Teladoc reports that 24% of its chronic care members are now enrolled in more than one program, which is up 8% from the last year.
With all things considered, if Teladoc can hit the revenue numbers they intend to while also increasing the numbers of members they have enrolled, then Teladoc proves to be an undervalued stock right now as it sits around $70 per share.
At its current price per share, Teladoc is sitting around where it was pre-COVID.
Based on a discounted cash flow forecast analysis, Teladoc has upside to $134 per share.
Is Teladoc Stock a Buy or Sell Now?
While Teladoc stock has been on a steady decline over the past year, the company’s revenue growth is increasing. In the third quarter of 2021, the company reported year-over-year revenue growth of 81%.
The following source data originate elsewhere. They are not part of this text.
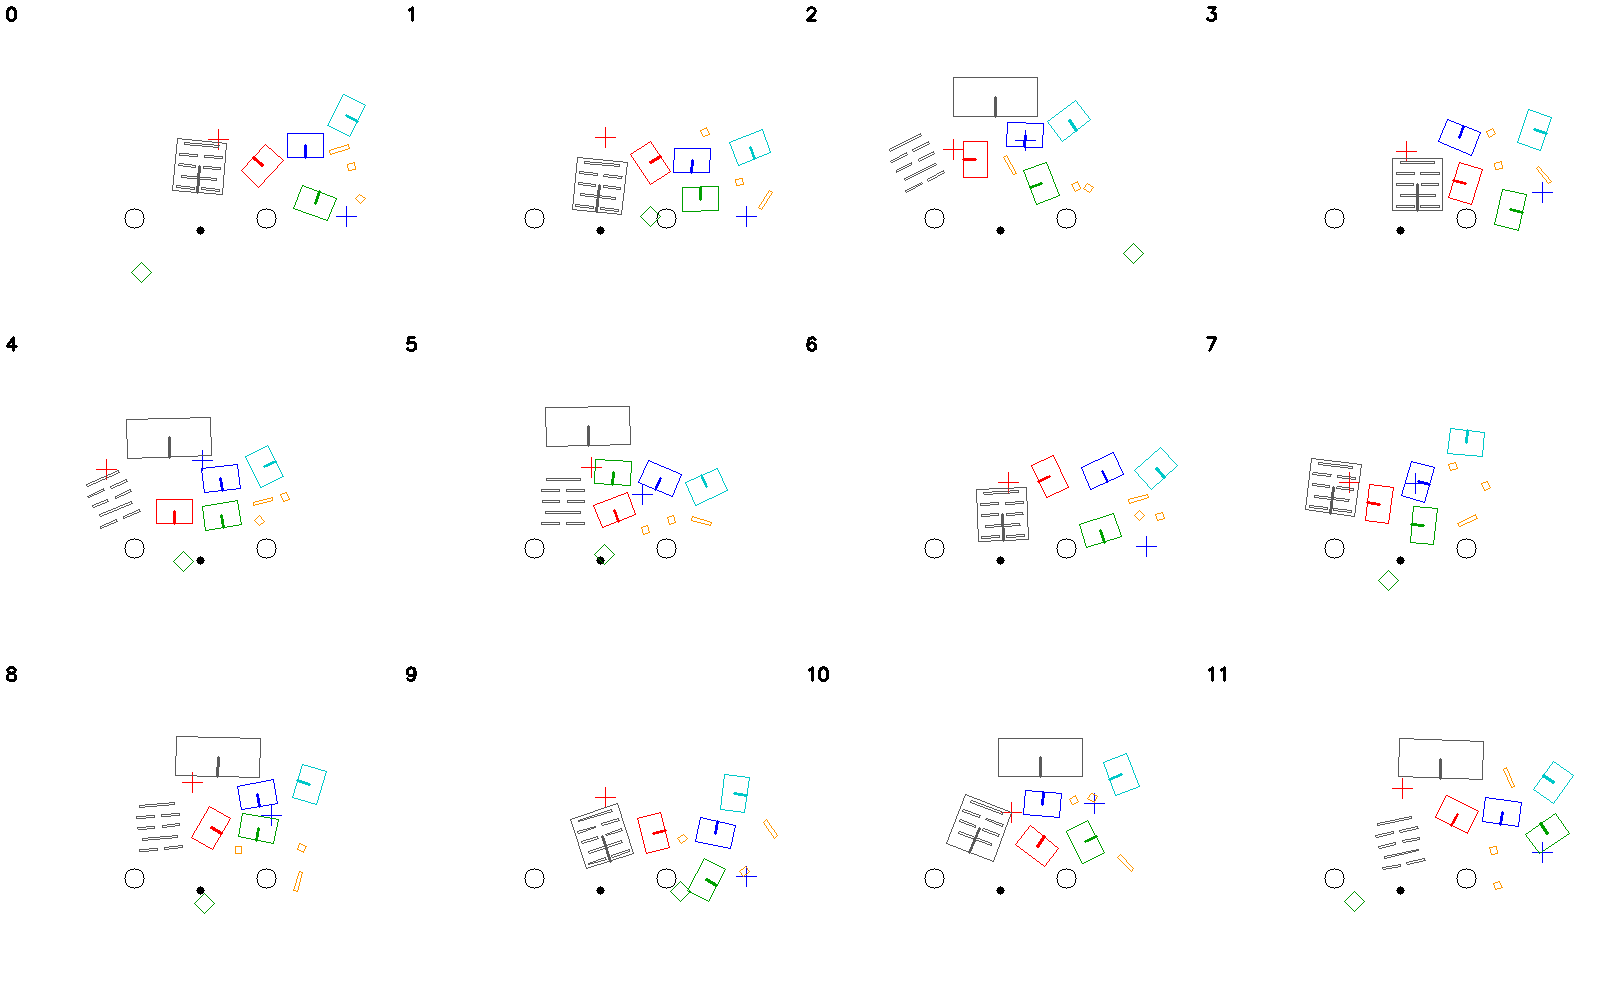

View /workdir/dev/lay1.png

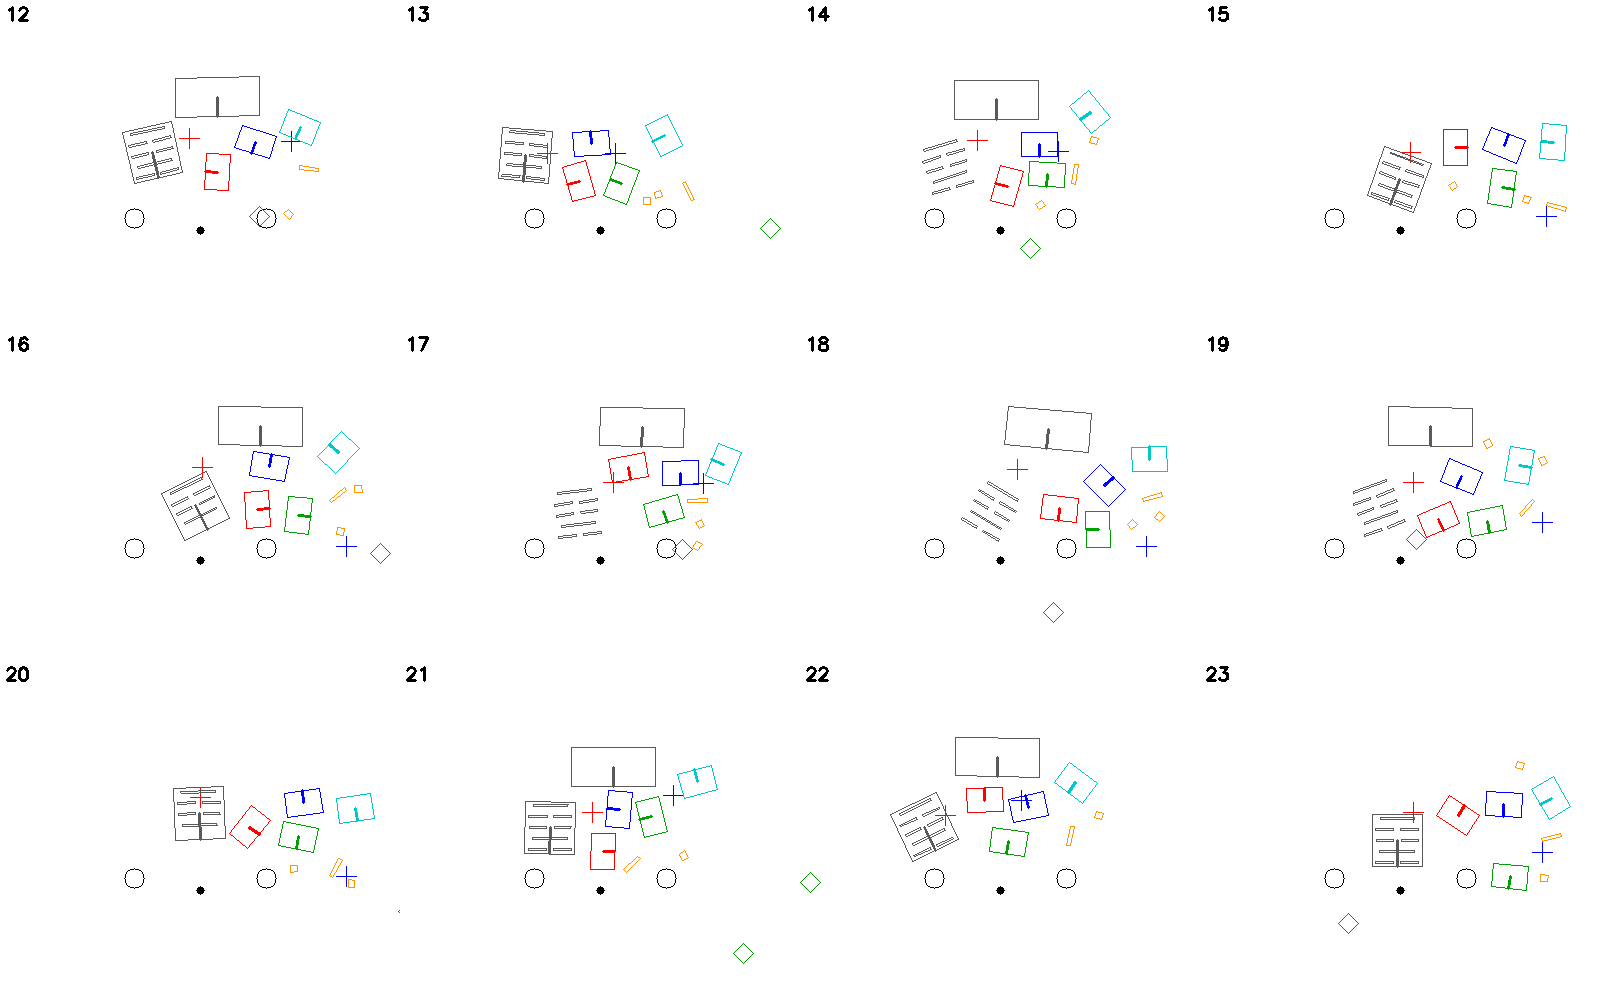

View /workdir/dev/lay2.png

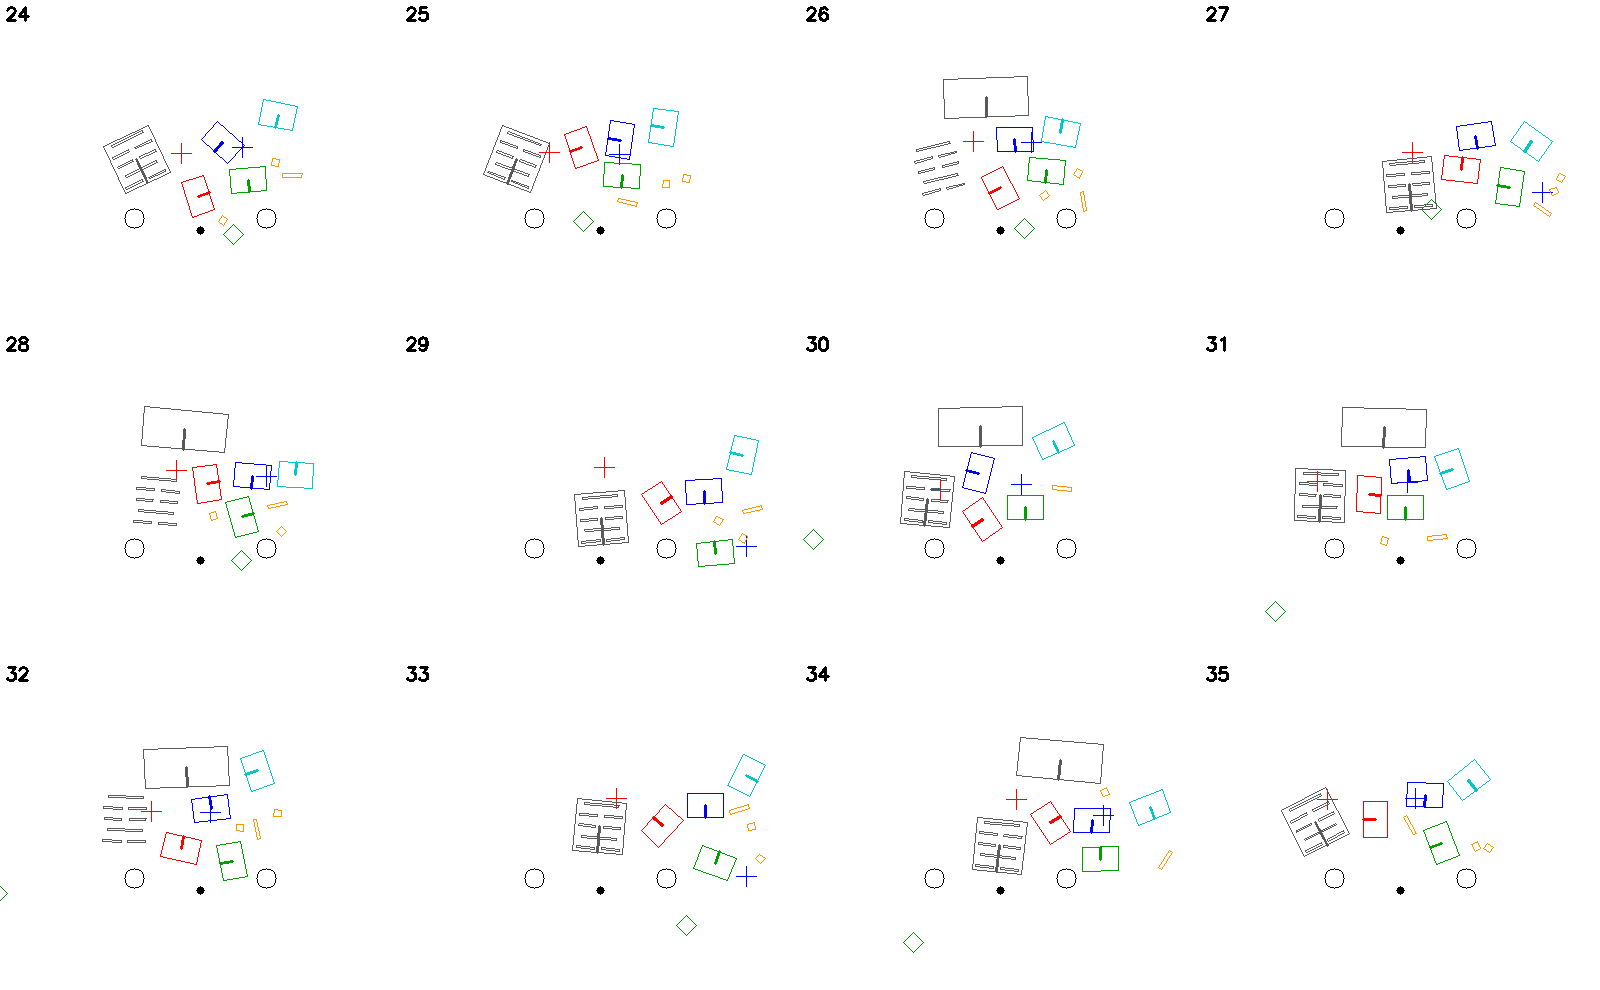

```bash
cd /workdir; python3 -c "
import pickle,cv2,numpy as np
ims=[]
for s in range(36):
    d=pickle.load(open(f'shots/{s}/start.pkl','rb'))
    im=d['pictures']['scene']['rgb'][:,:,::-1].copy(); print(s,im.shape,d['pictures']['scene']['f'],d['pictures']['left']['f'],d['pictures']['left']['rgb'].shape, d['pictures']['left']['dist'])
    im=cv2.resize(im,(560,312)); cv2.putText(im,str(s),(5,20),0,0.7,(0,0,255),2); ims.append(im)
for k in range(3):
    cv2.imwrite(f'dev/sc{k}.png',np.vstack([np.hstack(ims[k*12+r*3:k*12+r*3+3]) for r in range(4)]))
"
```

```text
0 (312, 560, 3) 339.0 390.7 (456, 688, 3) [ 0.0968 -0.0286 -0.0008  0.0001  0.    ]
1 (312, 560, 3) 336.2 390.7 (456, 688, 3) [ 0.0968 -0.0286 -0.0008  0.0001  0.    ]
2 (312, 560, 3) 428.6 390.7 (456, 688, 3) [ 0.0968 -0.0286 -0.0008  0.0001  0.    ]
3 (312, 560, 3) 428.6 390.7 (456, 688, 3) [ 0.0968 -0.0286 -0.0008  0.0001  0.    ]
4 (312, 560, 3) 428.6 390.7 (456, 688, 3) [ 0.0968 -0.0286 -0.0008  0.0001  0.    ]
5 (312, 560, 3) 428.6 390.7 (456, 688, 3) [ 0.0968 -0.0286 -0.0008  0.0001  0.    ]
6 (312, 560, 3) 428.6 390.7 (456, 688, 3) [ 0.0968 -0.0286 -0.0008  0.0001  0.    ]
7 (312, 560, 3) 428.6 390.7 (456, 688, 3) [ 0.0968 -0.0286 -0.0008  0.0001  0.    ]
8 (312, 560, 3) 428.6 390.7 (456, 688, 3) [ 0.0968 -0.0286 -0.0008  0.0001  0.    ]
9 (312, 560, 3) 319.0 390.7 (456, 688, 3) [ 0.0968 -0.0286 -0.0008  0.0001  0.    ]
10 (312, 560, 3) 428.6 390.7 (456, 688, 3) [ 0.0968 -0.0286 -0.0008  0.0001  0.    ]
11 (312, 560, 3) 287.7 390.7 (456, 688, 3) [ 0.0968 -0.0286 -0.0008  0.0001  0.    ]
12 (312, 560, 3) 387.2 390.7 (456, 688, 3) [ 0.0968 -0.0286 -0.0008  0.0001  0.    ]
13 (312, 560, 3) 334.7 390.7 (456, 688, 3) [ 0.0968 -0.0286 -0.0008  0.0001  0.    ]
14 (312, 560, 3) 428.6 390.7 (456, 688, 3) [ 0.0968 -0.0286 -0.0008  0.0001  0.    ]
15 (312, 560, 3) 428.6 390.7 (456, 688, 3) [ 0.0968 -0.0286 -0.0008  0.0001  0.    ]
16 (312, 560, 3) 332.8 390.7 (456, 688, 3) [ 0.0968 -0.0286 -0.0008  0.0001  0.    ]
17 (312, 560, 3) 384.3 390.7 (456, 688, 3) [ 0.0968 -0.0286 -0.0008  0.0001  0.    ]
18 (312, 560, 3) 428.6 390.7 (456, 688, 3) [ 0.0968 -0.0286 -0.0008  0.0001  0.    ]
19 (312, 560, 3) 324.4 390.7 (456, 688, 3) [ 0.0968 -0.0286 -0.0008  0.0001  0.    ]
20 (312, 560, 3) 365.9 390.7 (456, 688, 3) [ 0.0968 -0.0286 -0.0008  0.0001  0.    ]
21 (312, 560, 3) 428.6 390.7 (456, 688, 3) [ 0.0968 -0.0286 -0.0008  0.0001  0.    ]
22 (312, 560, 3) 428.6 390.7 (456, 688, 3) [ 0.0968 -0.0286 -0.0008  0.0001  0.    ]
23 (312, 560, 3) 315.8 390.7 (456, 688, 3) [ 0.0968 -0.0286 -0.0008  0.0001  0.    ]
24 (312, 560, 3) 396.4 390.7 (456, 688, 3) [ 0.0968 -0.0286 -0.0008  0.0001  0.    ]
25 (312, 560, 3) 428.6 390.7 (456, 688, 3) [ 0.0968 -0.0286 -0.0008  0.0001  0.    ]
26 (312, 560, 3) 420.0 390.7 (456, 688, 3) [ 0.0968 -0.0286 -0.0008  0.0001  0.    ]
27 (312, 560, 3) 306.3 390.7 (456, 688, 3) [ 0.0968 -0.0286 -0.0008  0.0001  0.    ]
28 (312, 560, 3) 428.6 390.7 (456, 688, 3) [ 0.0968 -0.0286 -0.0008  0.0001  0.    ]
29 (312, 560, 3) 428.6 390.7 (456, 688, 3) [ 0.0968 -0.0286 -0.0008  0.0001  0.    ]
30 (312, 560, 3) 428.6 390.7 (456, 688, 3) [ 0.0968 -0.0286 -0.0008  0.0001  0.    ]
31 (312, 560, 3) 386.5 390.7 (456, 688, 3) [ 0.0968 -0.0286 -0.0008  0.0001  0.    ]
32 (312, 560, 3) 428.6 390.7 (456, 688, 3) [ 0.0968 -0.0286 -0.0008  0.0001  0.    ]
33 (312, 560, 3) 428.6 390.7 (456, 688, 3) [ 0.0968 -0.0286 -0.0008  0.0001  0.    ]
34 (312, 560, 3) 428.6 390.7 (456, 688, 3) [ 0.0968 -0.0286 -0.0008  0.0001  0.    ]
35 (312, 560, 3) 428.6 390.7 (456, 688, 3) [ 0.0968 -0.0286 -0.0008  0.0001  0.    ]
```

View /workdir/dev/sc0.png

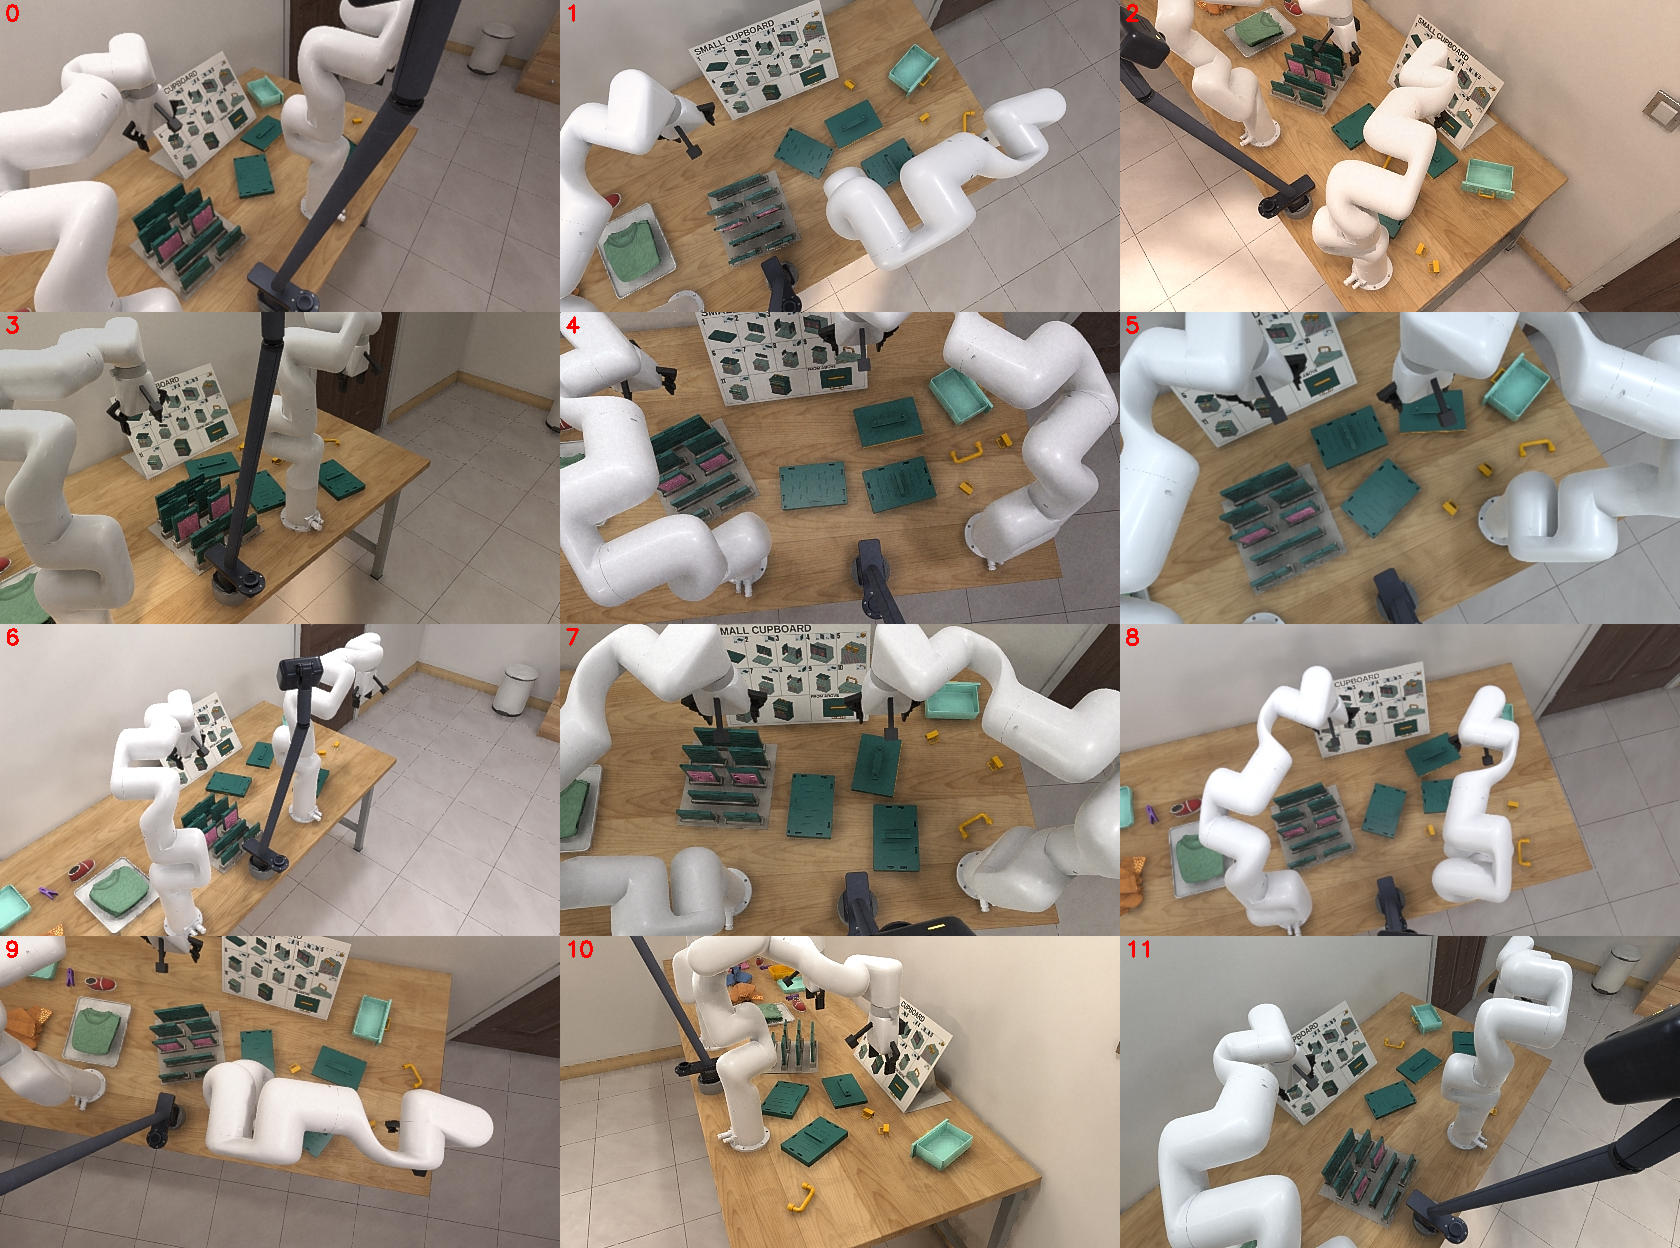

Of course, Teladoc’s continued revenue growth places it in a favorable position moving forward. The telehealth industry is also expected to reach a market size of $637 Billion by 2028, which should help to continue Teladoc’s revenue growth in upcoming years.
Based on the expected growth of the Telehealth industry, Teladoc’s continual revenue growth, and its current stock price of around $70 per share, Teladoc stock is looking like a great buy right now and throughout 2022. However, for investors still unsure about the stock longevity, waiting on the results of the next few quarters might be best before making an investment in Teladoc.